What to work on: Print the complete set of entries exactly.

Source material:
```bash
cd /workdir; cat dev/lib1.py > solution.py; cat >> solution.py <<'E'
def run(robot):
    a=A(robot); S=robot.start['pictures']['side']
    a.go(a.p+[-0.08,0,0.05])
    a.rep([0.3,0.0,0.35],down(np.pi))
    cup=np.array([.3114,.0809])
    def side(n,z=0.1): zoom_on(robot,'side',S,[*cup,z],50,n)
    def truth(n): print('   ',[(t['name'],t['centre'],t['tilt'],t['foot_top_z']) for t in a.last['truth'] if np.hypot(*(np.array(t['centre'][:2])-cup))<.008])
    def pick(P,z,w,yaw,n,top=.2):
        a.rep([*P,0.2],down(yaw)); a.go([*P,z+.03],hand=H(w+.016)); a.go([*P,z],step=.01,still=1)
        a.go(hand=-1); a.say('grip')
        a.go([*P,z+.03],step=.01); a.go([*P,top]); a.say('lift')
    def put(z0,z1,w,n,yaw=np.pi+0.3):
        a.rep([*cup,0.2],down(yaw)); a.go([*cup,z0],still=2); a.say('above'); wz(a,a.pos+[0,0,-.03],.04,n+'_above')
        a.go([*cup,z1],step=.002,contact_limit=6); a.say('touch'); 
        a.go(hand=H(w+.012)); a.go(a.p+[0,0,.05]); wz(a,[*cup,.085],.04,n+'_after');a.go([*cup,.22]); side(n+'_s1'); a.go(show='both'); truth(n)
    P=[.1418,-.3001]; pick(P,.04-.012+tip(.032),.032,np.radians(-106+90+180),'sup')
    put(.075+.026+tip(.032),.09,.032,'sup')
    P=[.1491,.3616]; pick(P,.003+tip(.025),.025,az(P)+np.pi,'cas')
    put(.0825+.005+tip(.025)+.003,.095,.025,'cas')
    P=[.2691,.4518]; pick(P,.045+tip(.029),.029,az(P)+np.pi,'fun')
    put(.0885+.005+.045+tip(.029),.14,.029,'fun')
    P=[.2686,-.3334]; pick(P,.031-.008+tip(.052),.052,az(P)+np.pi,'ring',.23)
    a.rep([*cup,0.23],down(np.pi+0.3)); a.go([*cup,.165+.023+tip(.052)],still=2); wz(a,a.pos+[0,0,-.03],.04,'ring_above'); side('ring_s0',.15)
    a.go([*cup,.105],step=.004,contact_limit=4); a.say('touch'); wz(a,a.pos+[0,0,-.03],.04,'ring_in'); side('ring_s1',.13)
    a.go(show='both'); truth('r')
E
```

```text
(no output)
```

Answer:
```bash
cd /workdir; cat dev/lib1.py > solution.py; cat >> solution.py <<'E'
def run(robot):
    a=A(robot); S=robot.start['pictures']['side']
    a.go(a.p+[-0.08,0,0.05])
    a.rep([0.3,0.0,0.35],down(np.pi))
    cup=np.array([.3114,.0809])
    def side(n,z=0.1): zoom_on(robot,'side',S,[*cup,z],50,n)
    def truth(n): print('   ',[(t['name'],t['centre'],t['tilt'],t['foot_top_z']) for t in a.last['truth'] if np.hypot(*(np.array(t['centre'][:2])-cup))<.008])
    def pick(P,z,w,yaw,n,top=.2):
        a.rep([*P,0.2],down(yaw)); a.go([*P,z+.03],hand=H(w+.016)); a.go([*P,z],step=.01,still=1)
        a.go(hand=-1); a.say('grip')
        a.go([*P,z+.03],step=.01); a.go([*P,top]); a.say('lift')
    def put(z0,z1,w,n,yaw=np.pi+0.3):
        a.rep([*cup,0.2],down(yaw)); a.go([*cup,z0],still=2); a.say('above'); wz(a,a.pos+[0,0,-.03],.04,n+'_above')
        a.go([*cup,z1],step=.002,contact_limit=6); a.say('touch'); 
        a.go(hand=H(w+.012)); a.go(a.p+[0,0,.05]); wz(a,[*cup,.085],.04,n+'_after');a.go([*cup,.22]); side(n+'_s1'); a.go(show='both'); truth(n)
    P=[.1418,-.3001]; pick(P,.04-.012+tip(.032),.032,np.radians(-106+90+180),'sup')
    put(.075+.026+tip(.032),.09,.032,'sup')
    P=[.1491,.3616]; pick(P,.003+tip(.025),.025,az(P)+np.pi,'cas')
    put(.0825+.005+tip(.025)+.003,.095,.025,'cas')
    P=[.2691,.4518]; pick(P,.045+tip(.029),.029,az(P)+np.pi,'fun')
    put(.0885+.005+.045+tip(.029),.14,.029,'fun')
    P=[.2686,-.3334]; pick(P,.031-.008+tip(.052),.052,az(P)+np.pi,'ring',.23)
    a.rep([*cup,0.23],down(np.pi+0.3)); a.go([*cup,.165+.023+tip(.052)],still=2); wz(a,a.pos+[0,0,-.03],.04,'ring_above'); side('ring_s0',.15)
    a.go([*cup,.105],step=.004,contact_limit=4); a.say('touch'); wz(a,a.pos+[0,0,-.03],.04,'ring_in'); side('ring_s1',.13)
    a.go(show='both'); truth('r')
E
```

```text
(no output)
```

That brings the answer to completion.